Nicole Atkins Bares Her Soul at The Rubin Museum

August 9, 2016 by

Friday, August 5, 2016 marked Nicole Atkins’ fifth visit to The Rubin Museum’s Naked Soul Series. As much as Brooklyn Roads enjoyed her December 2014 show there, she appeared to be more relaxed and delightfully chattier this time around, while her voice sounded as strong and evocative as ever.

Nicole Press Pic_08-08-16

Nicole Atkins/photo courtesy of Girlie Action Media

Atkins performed a generous 14-song set that wove material from her first three albums with new songs from a fourth album she is currently working on (for which she has just launched a Pledge Music campaign). Accompanied throughout the evening only by pianist Dave “Moose” Sherman, she opened, appropriately, with “Neptune City,” the mixed-emotion tribute to her home town that first caught the attention of radio program directors. After strong renditions of “War Is Hell,” “Love Surreal” and “Who Killed the Moonlight,” Atkins launched into a trio of new songs, beginning with “A Little Crazy,” a moving heart-breaking love-gone-wrong ballad she co-wrote with Chris Isaak. “This is what the new album should sound like,” she told the audience.

Slow Phaser album cover

Nicole Atkins-Slow Phaser -album art

The Naked Soul Series asks performers to select three of the Tibetan art-focused museum’s pieces, projected on a screen at the back of the stage, and tie each of them into a song. The best of these was “Above As Below,” the haunting closing track from her current album, Slow Phaser, sung by Atkins as Mahakala, the Hindu god of death, loomed behind her.

Other highlights included “Cool People,” for which she coaxed the crowd into singing the title refrain, and a new tune she wrote with Sherman, “I Love Living Here Even When I Don’t.” We couldn’t help thinking that the latter might have been inspired, in part at least, by her 10-plus years living in Brooklyn. (She wrote most of her first three albums here and recorded all of Mondo Amore at Seaside Lounge in Park Slope).

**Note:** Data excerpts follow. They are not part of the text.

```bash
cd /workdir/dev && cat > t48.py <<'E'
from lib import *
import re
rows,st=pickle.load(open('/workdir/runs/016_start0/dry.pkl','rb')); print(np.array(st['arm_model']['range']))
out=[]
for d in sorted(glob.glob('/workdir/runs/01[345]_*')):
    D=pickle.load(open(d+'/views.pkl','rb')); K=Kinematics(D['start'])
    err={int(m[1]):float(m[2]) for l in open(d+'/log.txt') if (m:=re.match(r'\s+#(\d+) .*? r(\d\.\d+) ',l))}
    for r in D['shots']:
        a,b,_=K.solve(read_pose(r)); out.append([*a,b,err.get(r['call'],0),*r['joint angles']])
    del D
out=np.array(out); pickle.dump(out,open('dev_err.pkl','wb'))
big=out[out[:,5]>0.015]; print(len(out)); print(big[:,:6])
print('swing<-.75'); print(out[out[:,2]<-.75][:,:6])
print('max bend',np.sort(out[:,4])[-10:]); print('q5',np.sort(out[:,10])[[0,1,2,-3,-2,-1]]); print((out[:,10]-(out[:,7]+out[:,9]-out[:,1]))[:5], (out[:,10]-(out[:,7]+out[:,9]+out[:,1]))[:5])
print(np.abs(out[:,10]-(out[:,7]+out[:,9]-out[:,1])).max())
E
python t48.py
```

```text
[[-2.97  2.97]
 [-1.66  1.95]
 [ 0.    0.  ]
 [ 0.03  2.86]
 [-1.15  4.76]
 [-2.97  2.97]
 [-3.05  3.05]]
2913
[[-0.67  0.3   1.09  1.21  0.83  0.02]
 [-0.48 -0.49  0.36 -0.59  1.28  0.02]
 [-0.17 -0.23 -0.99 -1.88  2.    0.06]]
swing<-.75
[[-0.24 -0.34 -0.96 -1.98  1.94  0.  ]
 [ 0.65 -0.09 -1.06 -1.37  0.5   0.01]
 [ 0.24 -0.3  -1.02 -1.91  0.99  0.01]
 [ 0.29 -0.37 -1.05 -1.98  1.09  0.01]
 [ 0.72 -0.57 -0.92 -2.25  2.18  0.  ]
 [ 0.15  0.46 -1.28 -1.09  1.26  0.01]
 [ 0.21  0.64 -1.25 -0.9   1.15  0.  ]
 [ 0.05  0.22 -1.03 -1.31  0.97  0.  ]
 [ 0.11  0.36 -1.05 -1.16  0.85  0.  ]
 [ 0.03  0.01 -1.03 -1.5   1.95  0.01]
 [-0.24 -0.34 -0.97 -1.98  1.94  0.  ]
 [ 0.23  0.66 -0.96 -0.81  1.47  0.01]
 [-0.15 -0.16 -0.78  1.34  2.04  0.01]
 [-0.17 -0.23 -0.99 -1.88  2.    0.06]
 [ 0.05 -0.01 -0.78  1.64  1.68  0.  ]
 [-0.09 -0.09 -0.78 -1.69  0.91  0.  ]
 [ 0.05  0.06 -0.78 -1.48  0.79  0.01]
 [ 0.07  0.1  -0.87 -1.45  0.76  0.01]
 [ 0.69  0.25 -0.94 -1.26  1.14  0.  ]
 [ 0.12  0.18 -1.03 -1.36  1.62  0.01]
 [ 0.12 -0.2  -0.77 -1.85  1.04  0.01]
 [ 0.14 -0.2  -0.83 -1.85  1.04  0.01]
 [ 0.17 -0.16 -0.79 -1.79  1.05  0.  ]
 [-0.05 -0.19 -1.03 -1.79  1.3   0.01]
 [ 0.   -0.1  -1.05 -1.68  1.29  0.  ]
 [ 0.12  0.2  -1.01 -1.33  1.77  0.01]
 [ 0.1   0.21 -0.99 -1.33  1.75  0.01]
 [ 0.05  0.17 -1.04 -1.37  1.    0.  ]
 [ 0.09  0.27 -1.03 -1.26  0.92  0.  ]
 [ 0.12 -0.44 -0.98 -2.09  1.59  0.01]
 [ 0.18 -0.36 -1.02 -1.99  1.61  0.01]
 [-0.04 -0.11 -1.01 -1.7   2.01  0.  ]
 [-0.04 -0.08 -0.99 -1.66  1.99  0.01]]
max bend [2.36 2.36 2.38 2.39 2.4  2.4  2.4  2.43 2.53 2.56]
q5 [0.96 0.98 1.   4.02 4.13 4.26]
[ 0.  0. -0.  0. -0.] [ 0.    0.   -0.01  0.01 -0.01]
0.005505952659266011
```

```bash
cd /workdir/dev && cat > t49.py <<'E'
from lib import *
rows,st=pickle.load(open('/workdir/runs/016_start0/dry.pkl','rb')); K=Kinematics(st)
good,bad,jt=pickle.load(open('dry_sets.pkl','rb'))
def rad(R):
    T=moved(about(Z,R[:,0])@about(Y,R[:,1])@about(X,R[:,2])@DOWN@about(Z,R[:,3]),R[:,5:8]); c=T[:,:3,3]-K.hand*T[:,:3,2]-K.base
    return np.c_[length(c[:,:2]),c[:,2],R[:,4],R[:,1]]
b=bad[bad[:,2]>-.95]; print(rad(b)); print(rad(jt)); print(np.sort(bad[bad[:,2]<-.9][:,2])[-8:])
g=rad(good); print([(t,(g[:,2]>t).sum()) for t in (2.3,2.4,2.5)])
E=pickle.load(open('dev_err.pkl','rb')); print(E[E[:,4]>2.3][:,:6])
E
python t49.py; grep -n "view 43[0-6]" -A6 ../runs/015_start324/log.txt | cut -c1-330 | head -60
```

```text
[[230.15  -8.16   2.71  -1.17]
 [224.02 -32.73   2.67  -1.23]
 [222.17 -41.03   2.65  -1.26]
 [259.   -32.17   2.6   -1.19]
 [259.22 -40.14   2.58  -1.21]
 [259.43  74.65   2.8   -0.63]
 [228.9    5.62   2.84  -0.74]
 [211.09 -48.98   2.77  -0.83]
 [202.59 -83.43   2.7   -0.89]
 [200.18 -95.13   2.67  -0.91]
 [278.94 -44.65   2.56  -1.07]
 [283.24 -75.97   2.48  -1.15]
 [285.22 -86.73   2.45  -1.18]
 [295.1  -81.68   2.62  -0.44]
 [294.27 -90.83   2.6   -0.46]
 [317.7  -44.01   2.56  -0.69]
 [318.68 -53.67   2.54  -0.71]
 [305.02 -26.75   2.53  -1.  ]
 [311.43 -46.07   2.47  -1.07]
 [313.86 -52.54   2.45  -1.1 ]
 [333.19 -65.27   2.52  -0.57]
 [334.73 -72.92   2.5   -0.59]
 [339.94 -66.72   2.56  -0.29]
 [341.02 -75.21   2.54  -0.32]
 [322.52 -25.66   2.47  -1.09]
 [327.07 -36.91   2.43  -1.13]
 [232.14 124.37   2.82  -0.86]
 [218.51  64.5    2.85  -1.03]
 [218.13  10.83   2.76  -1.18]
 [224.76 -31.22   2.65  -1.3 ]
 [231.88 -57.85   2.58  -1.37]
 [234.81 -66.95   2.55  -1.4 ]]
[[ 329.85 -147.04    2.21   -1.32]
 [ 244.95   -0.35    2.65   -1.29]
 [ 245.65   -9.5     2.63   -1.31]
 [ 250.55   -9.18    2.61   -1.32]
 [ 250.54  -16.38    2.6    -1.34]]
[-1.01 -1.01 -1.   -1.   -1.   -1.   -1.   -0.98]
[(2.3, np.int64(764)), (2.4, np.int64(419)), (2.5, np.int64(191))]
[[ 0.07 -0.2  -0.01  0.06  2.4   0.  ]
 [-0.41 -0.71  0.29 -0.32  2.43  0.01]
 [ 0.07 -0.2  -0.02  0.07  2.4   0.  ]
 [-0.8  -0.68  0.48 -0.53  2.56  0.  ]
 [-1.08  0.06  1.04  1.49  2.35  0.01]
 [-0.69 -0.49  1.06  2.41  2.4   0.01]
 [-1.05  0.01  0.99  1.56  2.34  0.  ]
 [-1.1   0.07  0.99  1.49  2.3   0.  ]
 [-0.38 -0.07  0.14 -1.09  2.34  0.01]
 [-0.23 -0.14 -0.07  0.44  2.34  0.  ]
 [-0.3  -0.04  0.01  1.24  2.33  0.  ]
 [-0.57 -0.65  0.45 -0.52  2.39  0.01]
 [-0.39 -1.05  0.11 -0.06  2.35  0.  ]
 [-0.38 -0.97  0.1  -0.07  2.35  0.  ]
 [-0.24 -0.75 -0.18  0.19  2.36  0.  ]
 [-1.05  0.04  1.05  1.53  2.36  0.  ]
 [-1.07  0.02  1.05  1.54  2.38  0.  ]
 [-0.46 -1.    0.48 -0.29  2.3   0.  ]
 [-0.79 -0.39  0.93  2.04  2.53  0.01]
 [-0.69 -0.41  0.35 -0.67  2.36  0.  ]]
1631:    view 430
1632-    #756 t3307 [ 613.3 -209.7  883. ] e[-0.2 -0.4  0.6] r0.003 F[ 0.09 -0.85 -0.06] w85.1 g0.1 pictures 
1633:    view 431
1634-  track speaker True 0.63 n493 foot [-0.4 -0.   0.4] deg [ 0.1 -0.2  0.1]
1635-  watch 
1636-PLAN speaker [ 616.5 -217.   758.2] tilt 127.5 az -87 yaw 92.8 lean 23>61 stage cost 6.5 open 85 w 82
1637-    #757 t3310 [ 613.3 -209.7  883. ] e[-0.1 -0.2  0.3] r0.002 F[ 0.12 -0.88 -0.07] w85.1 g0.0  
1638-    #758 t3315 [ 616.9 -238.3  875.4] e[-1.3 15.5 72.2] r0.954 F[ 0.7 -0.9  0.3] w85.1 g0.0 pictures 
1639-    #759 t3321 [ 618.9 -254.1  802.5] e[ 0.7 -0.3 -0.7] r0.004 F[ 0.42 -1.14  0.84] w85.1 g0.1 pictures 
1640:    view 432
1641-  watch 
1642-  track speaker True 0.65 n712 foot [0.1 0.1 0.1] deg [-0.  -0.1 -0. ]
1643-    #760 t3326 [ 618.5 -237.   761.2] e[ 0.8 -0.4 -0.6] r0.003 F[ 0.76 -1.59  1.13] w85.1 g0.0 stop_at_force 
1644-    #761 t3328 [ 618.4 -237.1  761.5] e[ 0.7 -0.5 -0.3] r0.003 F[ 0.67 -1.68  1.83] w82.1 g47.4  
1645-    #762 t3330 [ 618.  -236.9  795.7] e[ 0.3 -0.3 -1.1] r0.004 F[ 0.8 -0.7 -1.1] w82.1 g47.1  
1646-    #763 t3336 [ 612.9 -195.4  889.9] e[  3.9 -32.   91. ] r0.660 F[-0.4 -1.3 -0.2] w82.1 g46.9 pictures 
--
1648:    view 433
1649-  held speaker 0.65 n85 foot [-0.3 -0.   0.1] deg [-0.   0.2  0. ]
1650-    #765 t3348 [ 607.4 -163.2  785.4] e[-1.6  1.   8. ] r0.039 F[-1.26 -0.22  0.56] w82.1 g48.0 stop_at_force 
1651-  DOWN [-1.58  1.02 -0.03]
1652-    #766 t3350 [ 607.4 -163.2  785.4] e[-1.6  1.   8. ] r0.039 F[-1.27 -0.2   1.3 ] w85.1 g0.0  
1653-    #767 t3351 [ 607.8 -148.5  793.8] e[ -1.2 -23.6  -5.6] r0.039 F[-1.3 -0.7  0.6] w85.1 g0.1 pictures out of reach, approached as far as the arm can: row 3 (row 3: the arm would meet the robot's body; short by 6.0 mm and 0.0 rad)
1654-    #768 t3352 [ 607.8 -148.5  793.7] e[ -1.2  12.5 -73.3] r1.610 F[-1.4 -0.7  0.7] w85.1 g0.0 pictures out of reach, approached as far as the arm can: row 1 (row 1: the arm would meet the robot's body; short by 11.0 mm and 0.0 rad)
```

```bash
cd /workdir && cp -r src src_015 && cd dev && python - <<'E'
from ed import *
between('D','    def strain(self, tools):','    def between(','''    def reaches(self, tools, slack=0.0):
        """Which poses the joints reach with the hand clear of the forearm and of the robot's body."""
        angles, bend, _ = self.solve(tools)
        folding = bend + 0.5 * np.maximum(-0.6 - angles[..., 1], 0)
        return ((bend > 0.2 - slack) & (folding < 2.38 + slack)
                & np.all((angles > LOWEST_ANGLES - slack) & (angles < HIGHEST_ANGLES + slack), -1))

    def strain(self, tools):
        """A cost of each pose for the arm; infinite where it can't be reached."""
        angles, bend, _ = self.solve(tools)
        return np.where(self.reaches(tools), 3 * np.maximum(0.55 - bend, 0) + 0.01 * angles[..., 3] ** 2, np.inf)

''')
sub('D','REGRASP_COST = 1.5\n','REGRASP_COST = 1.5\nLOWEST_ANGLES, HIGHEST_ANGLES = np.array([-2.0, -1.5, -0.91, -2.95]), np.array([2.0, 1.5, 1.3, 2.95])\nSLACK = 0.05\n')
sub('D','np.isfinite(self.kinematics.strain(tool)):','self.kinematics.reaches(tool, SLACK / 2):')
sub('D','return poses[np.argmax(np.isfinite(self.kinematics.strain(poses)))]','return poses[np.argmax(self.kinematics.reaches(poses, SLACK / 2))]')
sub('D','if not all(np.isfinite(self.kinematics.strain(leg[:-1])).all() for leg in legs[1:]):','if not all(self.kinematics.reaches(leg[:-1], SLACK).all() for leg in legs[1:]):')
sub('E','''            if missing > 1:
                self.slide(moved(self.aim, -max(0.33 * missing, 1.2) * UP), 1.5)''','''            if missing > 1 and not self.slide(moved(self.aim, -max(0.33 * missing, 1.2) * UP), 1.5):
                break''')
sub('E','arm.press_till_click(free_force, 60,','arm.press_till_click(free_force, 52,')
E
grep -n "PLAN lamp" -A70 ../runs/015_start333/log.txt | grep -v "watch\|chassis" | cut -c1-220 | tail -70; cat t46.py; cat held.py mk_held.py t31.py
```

Atkins closed the evening by covering Roy Orbison, an artist to whom she has been compared. She deftly managed to make “In Dreams” all her own while remaining faithful to the original. She had originally planned to end with the Beach Boys’ “Surf’s Up,” but felt she and Sherman hadn’t had time to properly rehearse the complex Brian Wilson – Van Dyke Parks opus. “Too many words,” she joked. We look forward to hearing this at a future concert or, perhaps, on her forthcoming album.